What Super Tuesday Told Us about the GOP and America’s Future
Based on Donald Trump’s Super Tuesday dominance, it seems likely that the remainder of the GOP nomination process won’t be a battle between Trump and either Ted Cruz or Marco Rubio, it will be a war between Trump and the Washington, D.C. / Wall Street establishment that will attempt to bring Trump down in any way possible. The mainstream media is colluding with the establishment by launching a virulent assault on Trump’s character and qualifications. Political analysts of all stripes aren’t even pretending to maintain journalistic integrity. They simply can’t believe that such an unconventional interloper would dare threaten to dismember the current political infrastructure.

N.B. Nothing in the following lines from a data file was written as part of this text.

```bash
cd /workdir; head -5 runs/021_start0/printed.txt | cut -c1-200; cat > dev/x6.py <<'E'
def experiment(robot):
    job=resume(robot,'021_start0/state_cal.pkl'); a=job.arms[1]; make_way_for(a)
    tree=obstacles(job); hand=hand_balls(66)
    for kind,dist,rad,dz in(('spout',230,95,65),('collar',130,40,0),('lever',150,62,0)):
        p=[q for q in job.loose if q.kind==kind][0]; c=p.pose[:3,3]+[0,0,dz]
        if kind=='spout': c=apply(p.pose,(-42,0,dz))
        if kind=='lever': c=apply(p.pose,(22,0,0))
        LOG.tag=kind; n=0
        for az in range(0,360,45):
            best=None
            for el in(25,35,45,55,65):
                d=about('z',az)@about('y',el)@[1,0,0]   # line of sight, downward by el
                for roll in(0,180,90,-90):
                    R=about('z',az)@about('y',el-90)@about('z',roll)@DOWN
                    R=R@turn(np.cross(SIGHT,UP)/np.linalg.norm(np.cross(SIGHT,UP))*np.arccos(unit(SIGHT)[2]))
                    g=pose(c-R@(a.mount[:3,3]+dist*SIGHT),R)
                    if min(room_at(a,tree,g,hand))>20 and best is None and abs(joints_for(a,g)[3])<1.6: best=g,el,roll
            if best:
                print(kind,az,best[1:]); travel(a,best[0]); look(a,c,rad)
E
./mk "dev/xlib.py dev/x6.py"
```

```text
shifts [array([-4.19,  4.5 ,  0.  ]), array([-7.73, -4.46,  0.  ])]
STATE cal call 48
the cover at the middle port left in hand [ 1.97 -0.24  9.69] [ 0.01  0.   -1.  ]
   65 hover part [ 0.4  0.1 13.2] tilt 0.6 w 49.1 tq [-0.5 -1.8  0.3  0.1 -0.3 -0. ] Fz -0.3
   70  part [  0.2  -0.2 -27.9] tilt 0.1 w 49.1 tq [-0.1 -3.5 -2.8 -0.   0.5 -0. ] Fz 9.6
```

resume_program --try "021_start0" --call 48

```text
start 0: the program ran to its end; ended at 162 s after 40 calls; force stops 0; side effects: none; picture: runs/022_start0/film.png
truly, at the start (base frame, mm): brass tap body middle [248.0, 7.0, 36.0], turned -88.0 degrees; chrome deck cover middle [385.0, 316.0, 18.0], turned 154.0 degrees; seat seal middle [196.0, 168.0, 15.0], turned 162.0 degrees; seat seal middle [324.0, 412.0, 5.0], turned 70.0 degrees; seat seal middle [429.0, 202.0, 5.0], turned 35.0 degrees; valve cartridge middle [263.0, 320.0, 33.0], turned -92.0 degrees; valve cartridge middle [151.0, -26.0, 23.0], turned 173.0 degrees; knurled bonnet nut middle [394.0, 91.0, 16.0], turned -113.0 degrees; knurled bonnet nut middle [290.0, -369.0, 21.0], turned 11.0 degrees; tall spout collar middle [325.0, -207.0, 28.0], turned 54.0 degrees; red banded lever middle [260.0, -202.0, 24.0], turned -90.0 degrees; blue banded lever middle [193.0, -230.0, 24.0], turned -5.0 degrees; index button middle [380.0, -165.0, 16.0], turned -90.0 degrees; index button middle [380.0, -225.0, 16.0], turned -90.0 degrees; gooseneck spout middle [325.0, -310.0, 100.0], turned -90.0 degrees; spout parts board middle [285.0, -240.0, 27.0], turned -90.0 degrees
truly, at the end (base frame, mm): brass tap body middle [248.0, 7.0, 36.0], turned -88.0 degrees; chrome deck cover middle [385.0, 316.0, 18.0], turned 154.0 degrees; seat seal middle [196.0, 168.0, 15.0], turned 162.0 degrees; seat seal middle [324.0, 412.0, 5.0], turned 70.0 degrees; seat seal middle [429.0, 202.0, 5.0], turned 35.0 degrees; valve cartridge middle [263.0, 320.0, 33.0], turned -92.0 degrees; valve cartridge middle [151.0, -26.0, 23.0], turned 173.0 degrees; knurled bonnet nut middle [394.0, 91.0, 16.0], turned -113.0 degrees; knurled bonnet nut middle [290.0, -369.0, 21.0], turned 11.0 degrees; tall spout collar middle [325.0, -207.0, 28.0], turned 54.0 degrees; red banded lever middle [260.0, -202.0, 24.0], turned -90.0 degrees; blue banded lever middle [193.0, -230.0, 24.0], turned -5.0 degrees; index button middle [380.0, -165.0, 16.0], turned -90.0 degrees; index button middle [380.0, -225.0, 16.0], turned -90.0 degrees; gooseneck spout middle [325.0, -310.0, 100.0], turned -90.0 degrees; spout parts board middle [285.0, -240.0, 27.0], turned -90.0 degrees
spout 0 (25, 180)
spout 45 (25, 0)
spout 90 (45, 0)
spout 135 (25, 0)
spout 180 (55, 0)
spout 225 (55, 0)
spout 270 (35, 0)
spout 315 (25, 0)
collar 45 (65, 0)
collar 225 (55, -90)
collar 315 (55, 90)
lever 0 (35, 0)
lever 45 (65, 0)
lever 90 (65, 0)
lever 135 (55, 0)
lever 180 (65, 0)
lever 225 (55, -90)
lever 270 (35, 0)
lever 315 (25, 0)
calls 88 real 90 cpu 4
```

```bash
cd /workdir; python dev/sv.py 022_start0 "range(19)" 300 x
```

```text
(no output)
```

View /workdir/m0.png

Instead of celebrating Trump’s inevitable GOP nomination, a well-funded super PAC is now arranging attack ads designed to destroy Trump’s credibility. There’s no telling how many millions of dollars will be spent on this mission over the next few months. These efforts will hardly matter. Trump isn’t winning niche markets and failing in others. He’s proven he can win in southern, northeastern, and western states. Evangelicals and secularists back him. Working-class centrists support him as well, and contrary to some initial claims, well-educated voters choose him over Cruz and Rubio, as evidenced in Massachusetts primary voting. Cruz took his home state of Texas. This might be his last big hurrah. Unless something changes dramatically over the next few weeks, Rubio won’t even take his home state of Florida. Even if Rubio drops out of the race, which he probably won’t prior to the Florida primary, there’s no guarantee that those voting for him now would vote for Cruz by default.
In all likelihood, the only way Trump’s many GOP enemies might beat him is via a “brokered” GOP convention in July. If Trump enters the convention with less than the 1,237 delegates needed for outright nomination, and if there’s no nominee after the first round of balloting, convention delegates could be eligible to vote for any candidate. If something strange occurs in this regard and Trump isn’t nominated, he’ll simply pull his support from the GOP, thus destroying any chances for the party to win the presidential election. Corporate, political, and media upset can’t change this.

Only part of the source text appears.